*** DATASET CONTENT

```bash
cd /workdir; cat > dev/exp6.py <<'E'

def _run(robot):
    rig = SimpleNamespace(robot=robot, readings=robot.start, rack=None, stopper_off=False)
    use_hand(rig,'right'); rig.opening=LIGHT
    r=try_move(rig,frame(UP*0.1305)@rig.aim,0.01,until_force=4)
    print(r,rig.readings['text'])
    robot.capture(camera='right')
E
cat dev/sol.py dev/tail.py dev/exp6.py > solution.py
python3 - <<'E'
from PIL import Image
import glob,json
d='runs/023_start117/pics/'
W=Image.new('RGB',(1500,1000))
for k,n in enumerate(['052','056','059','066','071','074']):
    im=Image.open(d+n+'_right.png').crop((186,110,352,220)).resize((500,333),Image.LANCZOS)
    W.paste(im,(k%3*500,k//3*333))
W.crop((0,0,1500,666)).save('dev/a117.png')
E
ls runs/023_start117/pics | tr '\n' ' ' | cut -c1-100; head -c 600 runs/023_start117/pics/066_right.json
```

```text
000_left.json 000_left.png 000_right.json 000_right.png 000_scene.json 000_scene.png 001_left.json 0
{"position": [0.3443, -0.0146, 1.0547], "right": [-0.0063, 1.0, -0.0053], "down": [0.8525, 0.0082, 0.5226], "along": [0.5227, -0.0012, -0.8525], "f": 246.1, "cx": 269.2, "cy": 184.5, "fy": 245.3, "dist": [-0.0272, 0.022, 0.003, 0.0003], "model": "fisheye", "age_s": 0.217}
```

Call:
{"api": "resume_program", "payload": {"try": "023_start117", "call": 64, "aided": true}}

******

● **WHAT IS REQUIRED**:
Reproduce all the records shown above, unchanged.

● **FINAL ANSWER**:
```bash
cd /workdir; cat > dev/exp6.py <<'E'

def _run(robot):
    rig = SimpleNamespace(robot=robot, readings=robot.start, rack=None, stopper_off=False)
    use_hand(rig,'right'); rig.opening=LIGHT
    r=try_move(rig,frame(UP*0.1305)@rig.aim,0.01,until_force=4)
    print(r,rig.readings['text'])
    robot.capture(camera='right')
E
cat dev/sol.py dev/tail.py dev/exp6.py > solution.py
python3 - <<'E'
from PIL import Image
import glob,json
d='runs/023_start117/pics/'
W=Image.new('RGB',(1500,1000))
for k,n in enumerate(['052','056','059','066','071','074']):
    im=Image.open(d+n+'_right.png').crop((186,110,352,220)).resize((500,333),Image.LANCZOS)
    W.paste(im,(k%3*500,k//3*333))
W.crop((0,0,1500,666)).save('dev/a117.png')
E
ls runs/023_start117/pics | tr '\n' ' ' | cut -c1-100; head -c 600 runs/023_start117/pics/066_right.json
```

```text
000_left.json 000_left.png 000_right.json 000_right.png 000_scene.json 000_scene.png 001_left.json 0
{"position": [0.3443, -0.0146, 1.0547], "right": [-0.0063, 1.0, -0.0053], "down": [0.8525, 0.0082, 0.5226], "along": [0.5227, -0.0012, -0.8525], "f": 246.1, "cx": 269.2, "cy": 184.5, "fy": 245.3, "dist": [-0.0272, 0.022, 0.003, 0.0003], "model": "fisheye", "age_s": 0.217}
```

Call:
{"api": "resume_program", "payload": {"try": "023_start117", "call": 64, "aided": true}}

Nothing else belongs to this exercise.